Throughout the early 1980’s, as Basquiat received international acclaim, the skull took its place among a number of figural forms through which the artist channeled his new identity. Alongside the athletic champions, kings and martyrs that populated his works of the period, the skull retained a power. It was both anonymous and unique; a link to the past and—although unbeknownst to him at the time—a dark harbinger of his own untimely end. It also reflected the very real dangers to young black life that haunt the streets of New York to this day.
In This Case is recognized as Basquiat’s tribute to Michael Stewart, a young African American street artist in his 20’s whose death following his arrest by police in 1983 shook the community. Stewart’s treatment while in police custody and trials of the officers generated debate regarding police brutality.

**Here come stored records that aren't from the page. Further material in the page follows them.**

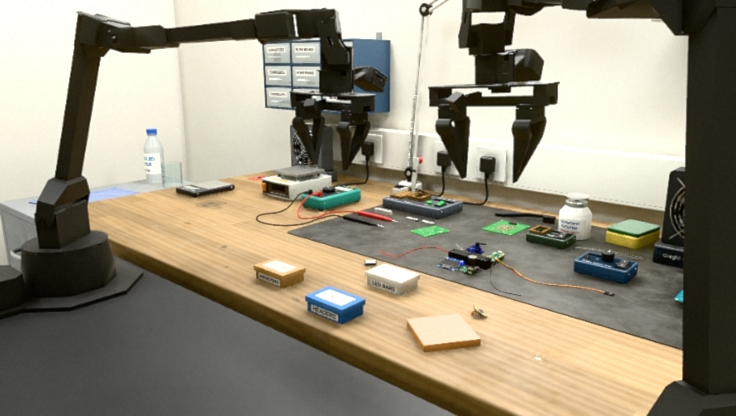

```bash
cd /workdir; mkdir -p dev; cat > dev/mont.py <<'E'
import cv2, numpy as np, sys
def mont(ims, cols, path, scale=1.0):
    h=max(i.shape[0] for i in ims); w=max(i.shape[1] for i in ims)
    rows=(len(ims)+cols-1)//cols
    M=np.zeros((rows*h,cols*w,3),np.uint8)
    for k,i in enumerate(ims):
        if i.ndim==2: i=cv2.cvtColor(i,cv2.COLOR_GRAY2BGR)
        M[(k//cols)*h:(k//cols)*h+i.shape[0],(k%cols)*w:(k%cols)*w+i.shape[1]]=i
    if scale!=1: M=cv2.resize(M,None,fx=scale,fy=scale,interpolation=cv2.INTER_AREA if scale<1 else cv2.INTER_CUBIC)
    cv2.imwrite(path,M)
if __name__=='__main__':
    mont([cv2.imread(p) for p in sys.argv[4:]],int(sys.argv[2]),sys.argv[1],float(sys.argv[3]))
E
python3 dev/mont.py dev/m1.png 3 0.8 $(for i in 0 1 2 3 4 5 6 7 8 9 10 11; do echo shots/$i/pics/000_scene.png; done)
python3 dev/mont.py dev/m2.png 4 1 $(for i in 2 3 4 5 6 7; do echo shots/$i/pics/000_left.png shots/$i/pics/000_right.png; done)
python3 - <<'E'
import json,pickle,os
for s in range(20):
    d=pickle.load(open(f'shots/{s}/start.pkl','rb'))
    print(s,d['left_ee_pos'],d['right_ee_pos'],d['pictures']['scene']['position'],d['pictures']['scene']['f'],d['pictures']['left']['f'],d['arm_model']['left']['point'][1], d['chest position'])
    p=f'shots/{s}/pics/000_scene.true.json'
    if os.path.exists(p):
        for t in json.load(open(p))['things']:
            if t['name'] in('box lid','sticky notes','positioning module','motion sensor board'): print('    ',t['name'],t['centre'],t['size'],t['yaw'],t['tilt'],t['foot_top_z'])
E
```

Large-scale depictions of skulls remain the most coveted works by Basquiat at auction. To date, two works by Basquiat have sold above the $50 million mark, including Untitled from 1982, sold at Christie’s New York in May 2016 for $57.3 million.
In This Case will be on view at Christie’s Hong Kong on 28 April before returning to New York for exhibition at Rockefeller Center ahead of Christie’s 20/21 spring auction series. On May 11, the livestreamed auction of Christie’s first Evening Sale devoted to the art of the 21st Century will create a landmark moment that will define the future of collecting.